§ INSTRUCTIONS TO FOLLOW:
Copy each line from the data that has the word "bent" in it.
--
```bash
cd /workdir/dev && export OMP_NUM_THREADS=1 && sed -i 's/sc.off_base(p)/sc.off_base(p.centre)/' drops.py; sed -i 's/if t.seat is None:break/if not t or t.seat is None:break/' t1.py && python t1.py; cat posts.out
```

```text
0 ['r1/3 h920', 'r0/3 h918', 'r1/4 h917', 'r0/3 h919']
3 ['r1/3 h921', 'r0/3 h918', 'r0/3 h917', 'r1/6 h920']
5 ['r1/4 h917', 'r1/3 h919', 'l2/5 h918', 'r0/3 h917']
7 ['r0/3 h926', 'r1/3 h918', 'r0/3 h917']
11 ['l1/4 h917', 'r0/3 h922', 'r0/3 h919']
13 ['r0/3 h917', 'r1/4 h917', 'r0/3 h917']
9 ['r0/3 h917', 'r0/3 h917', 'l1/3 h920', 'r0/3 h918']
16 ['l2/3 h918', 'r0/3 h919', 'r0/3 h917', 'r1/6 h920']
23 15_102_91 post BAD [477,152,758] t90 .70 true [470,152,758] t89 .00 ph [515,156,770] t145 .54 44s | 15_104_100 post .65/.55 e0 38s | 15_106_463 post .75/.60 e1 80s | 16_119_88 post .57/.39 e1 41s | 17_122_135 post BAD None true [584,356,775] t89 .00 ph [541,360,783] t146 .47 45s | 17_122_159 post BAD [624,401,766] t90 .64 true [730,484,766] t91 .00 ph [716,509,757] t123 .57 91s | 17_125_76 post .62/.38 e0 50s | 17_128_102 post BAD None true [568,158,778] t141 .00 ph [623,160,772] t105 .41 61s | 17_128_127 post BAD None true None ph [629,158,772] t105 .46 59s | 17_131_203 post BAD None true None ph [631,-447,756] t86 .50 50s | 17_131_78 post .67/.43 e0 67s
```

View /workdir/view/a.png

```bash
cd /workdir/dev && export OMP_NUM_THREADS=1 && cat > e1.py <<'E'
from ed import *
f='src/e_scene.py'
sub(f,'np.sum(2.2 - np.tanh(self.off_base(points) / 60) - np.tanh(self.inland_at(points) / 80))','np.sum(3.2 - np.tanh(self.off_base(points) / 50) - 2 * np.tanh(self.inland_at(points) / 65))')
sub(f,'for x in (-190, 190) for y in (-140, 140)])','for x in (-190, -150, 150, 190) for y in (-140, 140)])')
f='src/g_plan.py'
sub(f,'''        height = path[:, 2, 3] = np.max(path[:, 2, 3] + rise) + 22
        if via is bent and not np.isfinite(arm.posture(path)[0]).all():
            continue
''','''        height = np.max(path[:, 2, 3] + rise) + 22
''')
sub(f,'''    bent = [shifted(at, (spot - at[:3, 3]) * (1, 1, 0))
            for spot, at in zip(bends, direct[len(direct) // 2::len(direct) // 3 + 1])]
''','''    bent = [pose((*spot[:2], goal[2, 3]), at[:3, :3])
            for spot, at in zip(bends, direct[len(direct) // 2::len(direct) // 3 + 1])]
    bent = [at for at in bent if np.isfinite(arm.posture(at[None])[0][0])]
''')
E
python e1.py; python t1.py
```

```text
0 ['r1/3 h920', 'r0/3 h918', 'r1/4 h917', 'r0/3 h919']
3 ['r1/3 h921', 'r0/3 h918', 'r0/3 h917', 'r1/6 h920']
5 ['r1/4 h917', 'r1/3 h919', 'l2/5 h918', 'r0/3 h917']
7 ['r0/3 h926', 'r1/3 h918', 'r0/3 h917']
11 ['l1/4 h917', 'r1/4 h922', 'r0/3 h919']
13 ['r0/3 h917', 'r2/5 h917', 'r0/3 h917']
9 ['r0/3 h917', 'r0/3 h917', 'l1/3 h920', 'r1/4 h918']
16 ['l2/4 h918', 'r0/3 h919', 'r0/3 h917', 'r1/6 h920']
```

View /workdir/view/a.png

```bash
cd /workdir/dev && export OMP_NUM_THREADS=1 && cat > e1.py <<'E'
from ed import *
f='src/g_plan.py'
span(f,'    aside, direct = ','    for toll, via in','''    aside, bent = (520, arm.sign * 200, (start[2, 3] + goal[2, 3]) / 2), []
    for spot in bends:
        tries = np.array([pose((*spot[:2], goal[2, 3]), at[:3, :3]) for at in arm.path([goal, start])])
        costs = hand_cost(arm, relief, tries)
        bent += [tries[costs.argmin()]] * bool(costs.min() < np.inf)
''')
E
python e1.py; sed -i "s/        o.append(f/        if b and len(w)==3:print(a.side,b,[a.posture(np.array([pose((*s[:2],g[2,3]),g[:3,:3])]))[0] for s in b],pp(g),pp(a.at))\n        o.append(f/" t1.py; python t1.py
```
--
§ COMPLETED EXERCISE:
        if via is bent and not np.isfinite(arm.posture(path)[0]).all():
sub(f,'''    bent = [shifted(at, (spot - at[:3, 3]) * (1, 1, 0))
''','''    bent = [pose((*spot[:2], goal[2, 3]), at[:3, :3])
    bent = [at for at in bent if np.isfinite(arm.posture(at[None])[0][0])]
span(f,'    aside, direct = ','    for toll, via in','''    aside, bent = (520, arm.sign * 200, (start[2, 3] + goal[2, 3]) / 2), []
        bent += [tries[costs.argmin()]] * bool(costs.min() < np.inf)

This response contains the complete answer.